Periodic Reporting for period 4 - VOLSIGNAL (Volume regulation and extracellular signalling by anion channels)
Reporting period: 2022-04-01 to 2023-09-30
In another major breakthrough, we identified, using a sophisticated genome-wide siRNA screen, the protein constituting the acid-activated anion channel ASOR (4), closing another gap in our knowledge of anion channels. ASOR is a multimer of TMEM206 proteins. We already identified pore residues and showed that it plays a role in acid-induced cell death (4). In collaboration with Steve Long, we obtained for the first time the structure of the open channel, which involves a highly unusual metamorphosis of the transmembrane domains, and clarified the activation by extracellular/luminal protons (9). Further, we identified a crucial cell biological role of ASOR: It provides the Cl- conductance that is needed in parallel to a TPC channel-mediated Na+ conductance for the shrinkage of macropinosomes (7). This shrinkage is crucial for downstream trafficking steps. As a consequence, RAS-mutant tumor cells grew better when TMEM206 was disrupted because they could use albumin, that is taken up by macropinocytosis, more efficiently (7).

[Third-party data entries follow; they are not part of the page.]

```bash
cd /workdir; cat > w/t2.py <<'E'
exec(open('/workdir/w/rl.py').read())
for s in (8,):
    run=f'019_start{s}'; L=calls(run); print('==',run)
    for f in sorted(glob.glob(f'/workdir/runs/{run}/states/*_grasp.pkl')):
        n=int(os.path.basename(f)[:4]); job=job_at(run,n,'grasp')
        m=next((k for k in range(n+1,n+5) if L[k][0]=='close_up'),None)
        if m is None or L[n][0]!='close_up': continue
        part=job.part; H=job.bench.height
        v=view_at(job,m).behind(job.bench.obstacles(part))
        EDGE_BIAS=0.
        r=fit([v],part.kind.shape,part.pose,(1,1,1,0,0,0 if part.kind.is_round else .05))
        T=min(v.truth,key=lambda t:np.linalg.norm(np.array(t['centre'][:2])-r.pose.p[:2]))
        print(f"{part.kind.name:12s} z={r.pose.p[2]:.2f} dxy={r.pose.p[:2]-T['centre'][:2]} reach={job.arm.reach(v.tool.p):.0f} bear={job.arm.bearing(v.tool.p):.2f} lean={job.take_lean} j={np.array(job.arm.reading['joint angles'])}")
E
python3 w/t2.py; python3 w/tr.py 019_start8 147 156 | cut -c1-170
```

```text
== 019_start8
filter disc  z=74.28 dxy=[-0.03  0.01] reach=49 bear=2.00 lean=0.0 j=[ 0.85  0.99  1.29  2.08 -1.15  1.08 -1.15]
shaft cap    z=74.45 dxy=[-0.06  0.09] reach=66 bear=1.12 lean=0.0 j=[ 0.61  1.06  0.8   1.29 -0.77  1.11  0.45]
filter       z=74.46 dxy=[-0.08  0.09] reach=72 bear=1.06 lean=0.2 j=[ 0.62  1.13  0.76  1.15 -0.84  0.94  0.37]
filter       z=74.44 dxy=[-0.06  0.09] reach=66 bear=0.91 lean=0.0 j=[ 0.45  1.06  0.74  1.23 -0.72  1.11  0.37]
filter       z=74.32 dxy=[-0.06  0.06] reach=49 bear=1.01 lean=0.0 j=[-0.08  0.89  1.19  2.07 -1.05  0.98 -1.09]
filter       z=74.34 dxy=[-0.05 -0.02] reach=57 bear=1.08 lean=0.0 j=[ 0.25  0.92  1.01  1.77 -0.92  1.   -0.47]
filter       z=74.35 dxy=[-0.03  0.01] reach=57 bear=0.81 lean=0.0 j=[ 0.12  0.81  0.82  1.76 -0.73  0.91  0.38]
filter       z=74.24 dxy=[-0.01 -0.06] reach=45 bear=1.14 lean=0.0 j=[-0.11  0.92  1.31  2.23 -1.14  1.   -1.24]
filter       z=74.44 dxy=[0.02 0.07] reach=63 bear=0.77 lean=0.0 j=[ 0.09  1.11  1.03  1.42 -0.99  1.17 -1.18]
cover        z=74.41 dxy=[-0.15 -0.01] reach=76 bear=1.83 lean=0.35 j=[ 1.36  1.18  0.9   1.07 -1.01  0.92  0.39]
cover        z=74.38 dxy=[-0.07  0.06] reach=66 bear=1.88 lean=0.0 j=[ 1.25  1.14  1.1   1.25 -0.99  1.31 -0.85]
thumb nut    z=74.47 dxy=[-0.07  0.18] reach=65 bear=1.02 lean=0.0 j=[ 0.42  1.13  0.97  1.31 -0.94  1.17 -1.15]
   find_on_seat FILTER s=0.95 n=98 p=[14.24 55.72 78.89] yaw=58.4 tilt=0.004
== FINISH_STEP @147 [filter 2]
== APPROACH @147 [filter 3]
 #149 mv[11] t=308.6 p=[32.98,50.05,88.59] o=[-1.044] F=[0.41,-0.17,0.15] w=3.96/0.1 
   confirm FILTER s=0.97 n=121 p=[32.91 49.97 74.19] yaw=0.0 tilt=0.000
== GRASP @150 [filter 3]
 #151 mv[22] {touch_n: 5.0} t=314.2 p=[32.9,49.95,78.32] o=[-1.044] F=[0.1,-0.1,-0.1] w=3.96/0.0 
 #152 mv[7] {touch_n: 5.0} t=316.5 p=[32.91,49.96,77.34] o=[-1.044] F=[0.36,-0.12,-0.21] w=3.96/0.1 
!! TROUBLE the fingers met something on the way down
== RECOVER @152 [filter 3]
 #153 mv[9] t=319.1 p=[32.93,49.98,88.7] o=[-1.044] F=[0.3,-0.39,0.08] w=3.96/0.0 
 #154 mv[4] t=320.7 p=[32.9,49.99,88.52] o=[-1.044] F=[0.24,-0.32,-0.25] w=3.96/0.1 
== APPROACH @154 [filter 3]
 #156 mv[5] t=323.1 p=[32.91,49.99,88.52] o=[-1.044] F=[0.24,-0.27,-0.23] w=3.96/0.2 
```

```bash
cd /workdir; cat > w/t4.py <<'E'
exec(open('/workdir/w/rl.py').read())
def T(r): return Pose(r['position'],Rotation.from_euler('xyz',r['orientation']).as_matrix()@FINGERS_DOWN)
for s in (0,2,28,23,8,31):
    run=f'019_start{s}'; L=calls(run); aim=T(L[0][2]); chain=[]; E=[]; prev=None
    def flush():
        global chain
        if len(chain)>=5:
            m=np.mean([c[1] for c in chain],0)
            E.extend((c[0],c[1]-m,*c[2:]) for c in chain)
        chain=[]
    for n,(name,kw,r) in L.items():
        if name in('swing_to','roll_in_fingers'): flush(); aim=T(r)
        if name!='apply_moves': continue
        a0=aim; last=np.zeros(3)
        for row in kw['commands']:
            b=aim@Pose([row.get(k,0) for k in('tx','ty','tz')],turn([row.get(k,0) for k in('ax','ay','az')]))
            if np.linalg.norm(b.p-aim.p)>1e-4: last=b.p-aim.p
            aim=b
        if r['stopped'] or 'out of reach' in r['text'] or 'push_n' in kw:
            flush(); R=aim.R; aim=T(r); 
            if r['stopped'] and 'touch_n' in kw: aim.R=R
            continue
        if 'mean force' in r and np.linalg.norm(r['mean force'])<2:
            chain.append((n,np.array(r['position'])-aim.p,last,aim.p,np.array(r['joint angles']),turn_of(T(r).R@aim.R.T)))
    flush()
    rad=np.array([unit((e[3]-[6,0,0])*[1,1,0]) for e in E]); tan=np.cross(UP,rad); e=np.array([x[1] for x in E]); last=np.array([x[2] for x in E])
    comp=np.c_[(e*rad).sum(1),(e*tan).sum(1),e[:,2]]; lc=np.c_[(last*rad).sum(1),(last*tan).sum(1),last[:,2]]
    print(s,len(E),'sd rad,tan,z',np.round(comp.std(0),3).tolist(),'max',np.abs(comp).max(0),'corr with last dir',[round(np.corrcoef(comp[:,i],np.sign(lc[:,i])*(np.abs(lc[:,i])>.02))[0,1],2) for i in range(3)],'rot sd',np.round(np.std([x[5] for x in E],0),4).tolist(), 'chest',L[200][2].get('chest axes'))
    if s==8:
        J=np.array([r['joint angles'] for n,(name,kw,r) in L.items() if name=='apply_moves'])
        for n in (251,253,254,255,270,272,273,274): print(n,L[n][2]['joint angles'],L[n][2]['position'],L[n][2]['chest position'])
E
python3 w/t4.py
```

The discovery of TMEM206 as constituting the ASOR channel, which has been known physiologically for about 10 years, but whose molecular identity has remained obscure, is a major breakthrough that now opens the door to analyze its structure-function relationship and, more importantly, its role in physiology and pathology. Indeed, in the few years after its discovery we already identified in cryo-EM studies the novel mechanism by which acidification causes a dramatic change in transmembrane toplogy that leads to channel opening. We also identified a crucial role in macropinocytosis that may be relevant for cancer. Using our mouse model, we pursue studies on the role of ASOR in endocytic processes at the organismal level in various tissues.